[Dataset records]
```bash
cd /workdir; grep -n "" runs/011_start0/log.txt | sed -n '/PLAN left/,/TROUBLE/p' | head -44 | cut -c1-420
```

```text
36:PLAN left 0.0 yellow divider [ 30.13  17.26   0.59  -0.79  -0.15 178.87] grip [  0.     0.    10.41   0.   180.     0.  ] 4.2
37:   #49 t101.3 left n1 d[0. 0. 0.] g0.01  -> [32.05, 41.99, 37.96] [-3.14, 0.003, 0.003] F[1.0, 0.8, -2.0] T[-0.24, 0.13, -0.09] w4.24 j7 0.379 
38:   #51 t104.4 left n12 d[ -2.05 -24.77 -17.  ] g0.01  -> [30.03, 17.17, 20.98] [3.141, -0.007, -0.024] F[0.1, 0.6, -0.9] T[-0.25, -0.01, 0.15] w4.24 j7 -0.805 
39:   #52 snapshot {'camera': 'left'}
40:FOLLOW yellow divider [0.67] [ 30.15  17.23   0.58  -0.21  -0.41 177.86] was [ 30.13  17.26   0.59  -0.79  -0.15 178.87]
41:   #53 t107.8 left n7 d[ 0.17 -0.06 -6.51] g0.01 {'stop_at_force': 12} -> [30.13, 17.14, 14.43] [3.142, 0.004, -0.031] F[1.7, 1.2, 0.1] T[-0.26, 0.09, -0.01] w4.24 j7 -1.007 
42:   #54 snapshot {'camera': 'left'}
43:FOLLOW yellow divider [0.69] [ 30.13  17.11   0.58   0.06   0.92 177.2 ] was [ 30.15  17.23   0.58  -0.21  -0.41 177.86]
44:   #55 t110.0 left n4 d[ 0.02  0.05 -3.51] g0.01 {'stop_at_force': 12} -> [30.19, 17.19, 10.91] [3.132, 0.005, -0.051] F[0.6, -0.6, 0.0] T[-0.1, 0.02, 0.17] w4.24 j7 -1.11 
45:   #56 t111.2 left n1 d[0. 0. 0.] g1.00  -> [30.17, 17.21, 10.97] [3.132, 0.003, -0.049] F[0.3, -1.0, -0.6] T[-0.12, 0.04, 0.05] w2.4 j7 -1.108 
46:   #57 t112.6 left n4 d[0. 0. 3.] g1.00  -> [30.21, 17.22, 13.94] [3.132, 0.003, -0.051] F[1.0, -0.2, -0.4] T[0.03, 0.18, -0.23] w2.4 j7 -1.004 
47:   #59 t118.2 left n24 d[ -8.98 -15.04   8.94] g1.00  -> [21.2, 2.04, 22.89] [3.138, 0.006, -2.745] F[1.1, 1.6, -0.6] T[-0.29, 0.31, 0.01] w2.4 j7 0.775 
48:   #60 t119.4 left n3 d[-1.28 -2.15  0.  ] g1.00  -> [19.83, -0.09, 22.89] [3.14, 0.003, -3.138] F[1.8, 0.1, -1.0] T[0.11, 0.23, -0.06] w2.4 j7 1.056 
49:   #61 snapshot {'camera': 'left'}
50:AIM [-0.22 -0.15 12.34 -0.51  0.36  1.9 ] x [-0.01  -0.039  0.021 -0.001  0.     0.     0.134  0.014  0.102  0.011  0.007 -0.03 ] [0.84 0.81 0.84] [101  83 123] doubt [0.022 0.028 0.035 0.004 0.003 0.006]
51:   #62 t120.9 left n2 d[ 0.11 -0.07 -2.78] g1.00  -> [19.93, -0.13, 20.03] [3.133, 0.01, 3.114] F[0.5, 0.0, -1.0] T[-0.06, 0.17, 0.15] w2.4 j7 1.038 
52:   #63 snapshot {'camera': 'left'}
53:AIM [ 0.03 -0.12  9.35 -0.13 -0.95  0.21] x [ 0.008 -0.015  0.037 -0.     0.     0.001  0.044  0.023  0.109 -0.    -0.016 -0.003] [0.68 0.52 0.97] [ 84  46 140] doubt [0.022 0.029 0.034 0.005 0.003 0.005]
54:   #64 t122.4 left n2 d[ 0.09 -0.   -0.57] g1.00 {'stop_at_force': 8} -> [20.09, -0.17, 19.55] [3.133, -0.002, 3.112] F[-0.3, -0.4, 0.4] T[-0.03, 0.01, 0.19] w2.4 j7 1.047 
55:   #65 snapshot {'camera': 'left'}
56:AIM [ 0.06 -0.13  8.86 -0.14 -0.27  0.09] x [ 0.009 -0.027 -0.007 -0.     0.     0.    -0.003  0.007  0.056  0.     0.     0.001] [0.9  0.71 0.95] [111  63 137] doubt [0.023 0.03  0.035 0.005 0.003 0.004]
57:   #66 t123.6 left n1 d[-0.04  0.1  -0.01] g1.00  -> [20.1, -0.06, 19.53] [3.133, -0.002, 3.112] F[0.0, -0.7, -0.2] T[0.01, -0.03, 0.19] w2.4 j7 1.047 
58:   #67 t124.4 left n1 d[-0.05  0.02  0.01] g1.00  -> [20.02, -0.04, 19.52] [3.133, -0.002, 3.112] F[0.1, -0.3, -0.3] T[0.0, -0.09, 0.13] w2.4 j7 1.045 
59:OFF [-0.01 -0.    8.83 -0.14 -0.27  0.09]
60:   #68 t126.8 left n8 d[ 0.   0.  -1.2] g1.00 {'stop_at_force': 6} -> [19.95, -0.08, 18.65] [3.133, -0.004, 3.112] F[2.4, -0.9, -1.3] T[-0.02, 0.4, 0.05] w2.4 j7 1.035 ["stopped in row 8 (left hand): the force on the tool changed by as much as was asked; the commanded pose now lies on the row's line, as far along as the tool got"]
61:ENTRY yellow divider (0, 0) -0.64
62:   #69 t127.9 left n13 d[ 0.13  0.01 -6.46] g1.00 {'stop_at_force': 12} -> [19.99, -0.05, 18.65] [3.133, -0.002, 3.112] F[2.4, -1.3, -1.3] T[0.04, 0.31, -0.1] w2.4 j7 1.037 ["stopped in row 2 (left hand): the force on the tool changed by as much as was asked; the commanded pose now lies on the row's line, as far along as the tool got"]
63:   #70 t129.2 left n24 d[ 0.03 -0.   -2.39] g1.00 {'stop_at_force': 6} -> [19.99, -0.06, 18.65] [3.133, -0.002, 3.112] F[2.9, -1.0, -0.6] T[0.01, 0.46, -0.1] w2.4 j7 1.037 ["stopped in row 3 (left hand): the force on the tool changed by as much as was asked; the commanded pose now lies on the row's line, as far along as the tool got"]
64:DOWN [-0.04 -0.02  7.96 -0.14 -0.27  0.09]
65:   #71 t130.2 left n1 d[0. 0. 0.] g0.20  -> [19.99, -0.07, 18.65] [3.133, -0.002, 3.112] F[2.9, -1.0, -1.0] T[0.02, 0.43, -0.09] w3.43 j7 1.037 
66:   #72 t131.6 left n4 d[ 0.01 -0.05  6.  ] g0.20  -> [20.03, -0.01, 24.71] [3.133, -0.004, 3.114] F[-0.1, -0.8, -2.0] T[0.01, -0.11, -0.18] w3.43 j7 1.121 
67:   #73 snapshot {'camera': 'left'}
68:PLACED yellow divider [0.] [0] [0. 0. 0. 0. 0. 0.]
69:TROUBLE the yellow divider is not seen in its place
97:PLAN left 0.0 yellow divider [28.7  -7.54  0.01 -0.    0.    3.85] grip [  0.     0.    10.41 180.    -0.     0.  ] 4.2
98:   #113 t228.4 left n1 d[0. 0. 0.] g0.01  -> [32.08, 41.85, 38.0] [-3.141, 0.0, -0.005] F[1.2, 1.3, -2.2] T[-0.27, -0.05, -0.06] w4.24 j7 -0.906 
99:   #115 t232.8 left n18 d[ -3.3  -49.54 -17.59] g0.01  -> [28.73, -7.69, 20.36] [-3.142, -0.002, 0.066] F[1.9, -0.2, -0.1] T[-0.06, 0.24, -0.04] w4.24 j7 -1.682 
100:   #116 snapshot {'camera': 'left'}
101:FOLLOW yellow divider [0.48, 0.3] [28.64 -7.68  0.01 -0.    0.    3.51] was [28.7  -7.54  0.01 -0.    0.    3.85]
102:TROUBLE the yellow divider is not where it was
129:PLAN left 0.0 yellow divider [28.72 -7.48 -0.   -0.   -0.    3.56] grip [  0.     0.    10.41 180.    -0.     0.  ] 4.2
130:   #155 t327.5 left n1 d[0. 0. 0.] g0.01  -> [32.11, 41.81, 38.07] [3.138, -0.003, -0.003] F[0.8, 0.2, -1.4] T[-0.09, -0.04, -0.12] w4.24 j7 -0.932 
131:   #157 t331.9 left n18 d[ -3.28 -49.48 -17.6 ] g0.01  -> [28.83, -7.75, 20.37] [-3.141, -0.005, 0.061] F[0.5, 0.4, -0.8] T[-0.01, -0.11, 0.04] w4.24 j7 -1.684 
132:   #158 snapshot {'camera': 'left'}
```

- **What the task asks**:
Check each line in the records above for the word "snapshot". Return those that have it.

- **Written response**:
39:   #52 snapshot {'camera': 'left'}
42:   #54 snapshot {'camera': 'left'}
49:   #61 snapshot {'camera': 'left'}
52:   #63 snapshot {'camera': 'left'}
55:   #65 snapshot {'camera': 'left'}
67:   #73 snapshot {'camera': 'left'}
100:   #116 snapshot {'camera': 'left'}
132:   #158 snapshot {'camera': 'left'}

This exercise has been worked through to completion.